When I thought I saw a small shadow exit and vanish down the U-bend, though, I realized that my assumption the stone would float, ready for easy capture, had no foundation. A quick web search on the topic sank that notion handily. I allowed myself to believe that my problem had resolved itself, and attributed my continuing pain to abused organ-meat that would surely heal itself quickly.

On Wednesday morning, at around 5:30, I once again woke up to pain in my side. While only half as bad as that which I felt Sunday, it still got me on my feet, worried. I swallowed maximum doses of the pain pills, using a spoonful of oatmeal to fulfill the required “take with food” modifier; I felt too sick to eat any more. The pain seemed unusually stubborn. Amy pushed back against my low but rising panic, and my suggestions that I should return to the ER. By this time the sun had started to rise, and I chose (with Amy’s encouragement) to dose myself once again with a walk through the bright and the cold; I had, after all, spent most of the previous two days indoors, bunkered against the blizzard. Even though none of the sidewalks had been plowed yet, a brisk hike around one of the neighboring Newport mansions chased both the pain and the fear away once again, even if it didn’t explain why the pain arrived in the first place.

That afternoon, during an unrelated phone call, I felt what I must frankly describe as a pinching feeling, sharp but not very painful, in the middle of my penis. After wrapping up the call, I found that gently pressing down made the pinch sharper, suggesting that an interloper had indeed arrived from upstream. Well! With Amy’s permission, I chose a tupperware to sacrifice for science, and finally followed the instructions from those papers. Instantly, and without any unpleasant sensation, out came a dark object of just the right size. I’d caught it!

Or, as I type this, I think I caught it. The urologist would stay shuttered under the snow for the rest of that day, and by the time I finally connected with them I could make an appointment only as soon as next week.

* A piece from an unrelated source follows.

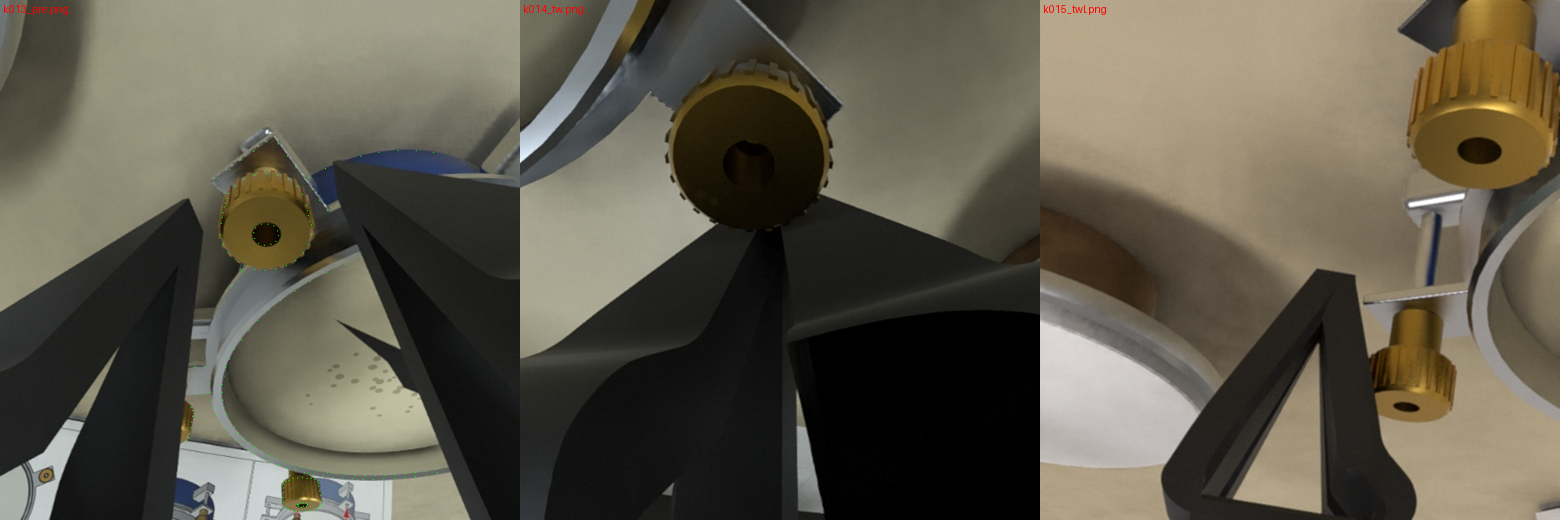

They assured me that leaving it in a baggie in the meantime is fine, and so this I do.

With the anomaly captured, I finished into the toilet as usual, surprised but not alarmed by the orange-brown hue of the urine; the literature had said this might accompany the stone’s passage. When I was done, I saw a lot of sediment at the bottom of the bowl, as well as something stranger: a larger, alien-looking red thing, a centimeter or two in length, its gooey tendrils waving in the water and looking like something alive. Horrible! Naturally, I had to collect it as well. Using a spoon we didn’t feel attached to, I fished it out, putting it into the strainer with the first rock, sealing the whole thing into a sandwich bag, and placing it my desk drawer for next week.

For a while I figured the red thing must have been the real stone, its ghastly shroud made of material scraped from its host ureter on the way down. I called it a “gnarly red devil-amoeba” on Twitter, to friends expressing gratitude for my not sharing photographs. But, days later, the object has dried to resemble a completely flat bloodstain, so while I may have been correct about its makeup — I’ll leave it for the urologist to decide — I now believe the first object I caught was the target after all.

I will update this post when I learn more from the lab. Otherwise, this experience apparently marks me as half again more likely than before to suffer another kidney stone within the next five years. Until I hear otherwise, I’ll assume that this came from chronic dehydration, and there’s little else to do besides knocking back far more water every day than I have been, taking special care to pair my favorite diuretic beverages with generous clear-water chasers. So: cheers.